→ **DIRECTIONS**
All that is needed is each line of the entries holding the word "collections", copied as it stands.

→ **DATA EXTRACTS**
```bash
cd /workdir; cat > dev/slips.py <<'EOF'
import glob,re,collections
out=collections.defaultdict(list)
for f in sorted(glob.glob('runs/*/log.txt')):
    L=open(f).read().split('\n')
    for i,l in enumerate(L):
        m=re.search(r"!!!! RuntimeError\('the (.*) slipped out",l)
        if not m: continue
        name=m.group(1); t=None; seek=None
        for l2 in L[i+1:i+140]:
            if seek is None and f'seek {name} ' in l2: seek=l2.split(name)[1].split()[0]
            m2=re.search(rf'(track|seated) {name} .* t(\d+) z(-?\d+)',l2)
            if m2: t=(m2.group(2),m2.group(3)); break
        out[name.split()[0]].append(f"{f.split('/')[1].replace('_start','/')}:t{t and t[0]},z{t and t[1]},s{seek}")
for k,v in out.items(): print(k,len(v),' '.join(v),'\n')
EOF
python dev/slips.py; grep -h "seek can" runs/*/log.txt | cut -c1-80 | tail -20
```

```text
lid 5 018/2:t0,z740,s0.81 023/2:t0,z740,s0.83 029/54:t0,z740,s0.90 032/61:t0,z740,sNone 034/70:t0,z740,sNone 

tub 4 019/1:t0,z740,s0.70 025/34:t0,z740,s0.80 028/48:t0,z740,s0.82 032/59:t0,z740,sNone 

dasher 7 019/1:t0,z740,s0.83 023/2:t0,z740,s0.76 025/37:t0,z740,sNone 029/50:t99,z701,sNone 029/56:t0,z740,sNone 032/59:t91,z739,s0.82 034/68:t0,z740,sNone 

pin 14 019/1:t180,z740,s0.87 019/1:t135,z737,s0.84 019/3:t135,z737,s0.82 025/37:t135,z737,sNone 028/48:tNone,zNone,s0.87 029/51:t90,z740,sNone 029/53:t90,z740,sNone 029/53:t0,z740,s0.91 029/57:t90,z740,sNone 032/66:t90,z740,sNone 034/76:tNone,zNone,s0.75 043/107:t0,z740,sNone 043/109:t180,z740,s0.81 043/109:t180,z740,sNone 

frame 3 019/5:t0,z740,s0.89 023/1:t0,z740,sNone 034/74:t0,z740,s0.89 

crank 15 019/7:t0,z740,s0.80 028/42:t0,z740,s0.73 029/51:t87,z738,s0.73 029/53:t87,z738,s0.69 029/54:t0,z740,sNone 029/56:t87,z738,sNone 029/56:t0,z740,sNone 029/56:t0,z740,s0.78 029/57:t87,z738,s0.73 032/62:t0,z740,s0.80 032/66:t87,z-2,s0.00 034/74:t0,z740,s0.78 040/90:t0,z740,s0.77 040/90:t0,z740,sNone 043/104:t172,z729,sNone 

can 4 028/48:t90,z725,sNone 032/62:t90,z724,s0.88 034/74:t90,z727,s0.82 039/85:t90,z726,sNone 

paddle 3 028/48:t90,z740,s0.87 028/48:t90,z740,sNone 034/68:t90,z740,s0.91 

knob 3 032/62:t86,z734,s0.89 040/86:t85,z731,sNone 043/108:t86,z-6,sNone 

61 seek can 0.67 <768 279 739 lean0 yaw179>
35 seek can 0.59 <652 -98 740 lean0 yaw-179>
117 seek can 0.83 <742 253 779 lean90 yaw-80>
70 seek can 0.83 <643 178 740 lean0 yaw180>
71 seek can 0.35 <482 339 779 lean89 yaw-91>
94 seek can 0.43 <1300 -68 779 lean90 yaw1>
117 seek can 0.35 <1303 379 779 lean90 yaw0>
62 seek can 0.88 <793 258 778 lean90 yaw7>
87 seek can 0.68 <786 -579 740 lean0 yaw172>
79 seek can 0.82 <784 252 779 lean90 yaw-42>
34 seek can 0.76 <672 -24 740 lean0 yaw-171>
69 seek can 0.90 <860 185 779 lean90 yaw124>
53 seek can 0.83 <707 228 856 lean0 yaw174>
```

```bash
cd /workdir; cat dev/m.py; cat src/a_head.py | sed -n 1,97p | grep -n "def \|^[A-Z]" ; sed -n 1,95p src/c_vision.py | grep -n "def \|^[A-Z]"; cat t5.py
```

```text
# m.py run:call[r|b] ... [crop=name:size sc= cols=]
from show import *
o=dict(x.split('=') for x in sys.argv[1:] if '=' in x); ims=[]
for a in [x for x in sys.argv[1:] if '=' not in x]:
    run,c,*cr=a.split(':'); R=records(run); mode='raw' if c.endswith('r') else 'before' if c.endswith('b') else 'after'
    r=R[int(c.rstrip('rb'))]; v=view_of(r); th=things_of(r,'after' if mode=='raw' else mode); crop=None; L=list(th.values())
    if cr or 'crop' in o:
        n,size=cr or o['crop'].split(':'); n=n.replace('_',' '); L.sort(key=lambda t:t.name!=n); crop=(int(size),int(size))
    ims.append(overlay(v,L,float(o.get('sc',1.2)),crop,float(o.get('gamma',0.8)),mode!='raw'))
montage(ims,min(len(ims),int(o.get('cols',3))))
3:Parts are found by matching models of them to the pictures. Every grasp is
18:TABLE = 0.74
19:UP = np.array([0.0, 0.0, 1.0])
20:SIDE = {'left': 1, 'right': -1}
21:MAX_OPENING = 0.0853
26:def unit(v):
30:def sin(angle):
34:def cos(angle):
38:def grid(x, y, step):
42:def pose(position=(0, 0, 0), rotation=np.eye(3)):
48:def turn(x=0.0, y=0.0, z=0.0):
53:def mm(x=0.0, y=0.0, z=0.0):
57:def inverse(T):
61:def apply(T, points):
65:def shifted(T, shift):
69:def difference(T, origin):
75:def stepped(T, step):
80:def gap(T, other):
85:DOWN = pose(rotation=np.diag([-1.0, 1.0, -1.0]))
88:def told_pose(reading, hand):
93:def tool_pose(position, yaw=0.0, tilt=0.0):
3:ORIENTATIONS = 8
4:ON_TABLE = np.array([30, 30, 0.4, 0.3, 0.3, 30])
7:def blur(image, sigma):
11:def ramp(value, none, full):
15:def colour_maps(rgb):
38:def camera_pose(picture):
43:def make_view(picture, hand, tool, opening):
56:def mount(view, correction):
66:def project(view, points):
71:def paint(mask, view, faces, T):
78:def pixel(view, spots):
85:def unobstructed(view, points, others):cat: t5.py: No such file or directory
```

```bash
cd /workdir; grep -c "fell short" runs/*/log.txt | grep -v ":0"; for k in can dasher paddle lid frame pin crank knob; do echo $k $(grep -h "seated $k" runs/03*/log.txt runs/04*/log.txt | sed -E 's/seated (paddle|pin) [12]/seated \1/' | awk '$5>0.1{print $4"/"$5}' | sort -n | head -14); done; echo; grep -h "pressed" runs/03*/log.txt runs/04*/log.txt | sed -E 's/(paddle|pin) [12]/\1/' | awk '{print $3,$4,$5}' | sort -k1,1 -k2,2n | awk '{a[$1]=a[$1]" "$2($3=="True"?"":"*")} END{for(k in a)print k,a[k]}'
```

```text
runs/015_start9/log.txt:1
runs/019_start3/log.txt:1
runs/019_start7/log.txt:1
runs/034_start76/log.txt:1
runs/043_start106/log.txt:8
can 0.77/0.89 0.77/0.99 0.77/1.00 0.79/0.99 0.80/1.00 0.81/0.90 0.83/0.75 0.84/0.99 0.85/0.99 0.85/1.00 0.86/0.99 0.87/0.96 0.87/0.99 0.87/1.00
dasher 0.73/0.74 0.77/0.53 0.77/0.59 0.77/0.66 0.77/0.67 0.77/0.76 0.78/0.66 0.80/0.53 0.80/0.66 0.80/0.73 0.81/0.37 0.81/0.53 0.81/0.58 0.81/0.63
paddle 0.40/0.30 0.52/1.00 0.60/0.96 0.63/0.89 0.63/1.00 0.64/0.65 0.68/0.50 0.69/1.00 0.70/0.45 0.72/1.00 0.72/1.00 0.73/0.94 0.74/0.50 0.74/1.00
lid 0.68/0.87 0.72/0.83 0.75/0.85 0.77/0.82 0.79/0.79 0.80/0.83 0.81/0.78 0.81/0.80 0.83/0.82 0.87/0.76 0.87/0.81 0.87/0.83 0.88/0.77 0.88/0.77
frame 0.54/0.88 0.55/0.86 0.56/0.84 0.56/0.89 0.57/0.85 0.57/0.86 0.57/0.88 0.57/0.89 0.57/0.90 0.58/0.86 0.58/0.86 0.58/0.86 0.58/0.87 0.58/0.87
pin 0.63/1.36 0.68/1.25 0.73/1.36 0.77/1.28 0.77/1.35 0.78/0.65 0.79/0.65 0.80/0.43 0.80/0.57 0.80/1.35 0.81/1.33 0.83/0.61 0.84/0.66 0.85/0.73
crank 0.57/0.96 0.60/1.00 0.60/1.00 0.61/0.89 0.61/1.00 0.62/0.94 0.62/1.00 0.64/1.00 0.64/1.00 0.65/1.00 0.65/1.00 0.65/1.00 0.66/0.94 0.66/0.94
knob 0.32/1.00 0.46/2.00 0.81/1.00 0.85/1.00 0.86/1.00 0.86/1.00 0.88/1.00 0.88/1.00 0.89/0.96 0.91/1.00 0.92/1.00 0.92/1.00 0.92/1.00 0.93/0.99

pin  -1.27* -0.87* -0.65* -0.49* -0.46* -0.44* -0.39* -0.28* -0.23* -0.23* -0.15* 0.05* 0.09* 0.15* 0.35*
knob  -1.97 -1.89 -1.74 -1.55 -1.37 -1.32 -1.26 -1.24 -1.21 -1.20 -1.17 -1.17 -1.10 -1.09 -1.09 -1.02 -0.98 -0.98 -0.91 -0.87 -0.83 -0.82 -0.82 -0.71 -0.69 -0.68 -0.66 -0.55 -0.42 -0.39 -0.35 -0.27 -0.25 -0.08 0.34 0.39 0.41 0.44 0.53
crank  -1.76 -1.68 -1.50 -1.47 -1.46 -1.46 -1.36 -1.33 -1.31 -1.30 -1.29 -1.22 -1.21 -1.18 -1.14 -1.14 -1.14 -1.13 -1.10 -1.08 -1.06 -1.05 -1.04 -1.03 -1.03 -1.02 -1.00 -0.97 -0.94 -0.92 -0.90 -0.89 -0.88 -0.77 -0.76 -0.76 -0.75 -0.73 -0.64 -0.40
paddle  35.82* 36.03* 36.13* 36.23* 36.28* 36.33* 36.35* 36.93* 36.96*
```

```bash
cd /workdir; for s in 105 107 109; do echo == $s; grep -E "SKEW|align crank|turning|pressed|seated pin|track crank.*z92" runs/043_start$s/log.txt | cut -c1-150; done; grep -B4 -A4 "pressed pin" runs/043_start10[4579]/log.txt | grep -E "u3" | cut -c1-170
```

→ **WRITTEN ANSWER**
import glob,re,collections
out=collections.defaultdict(list)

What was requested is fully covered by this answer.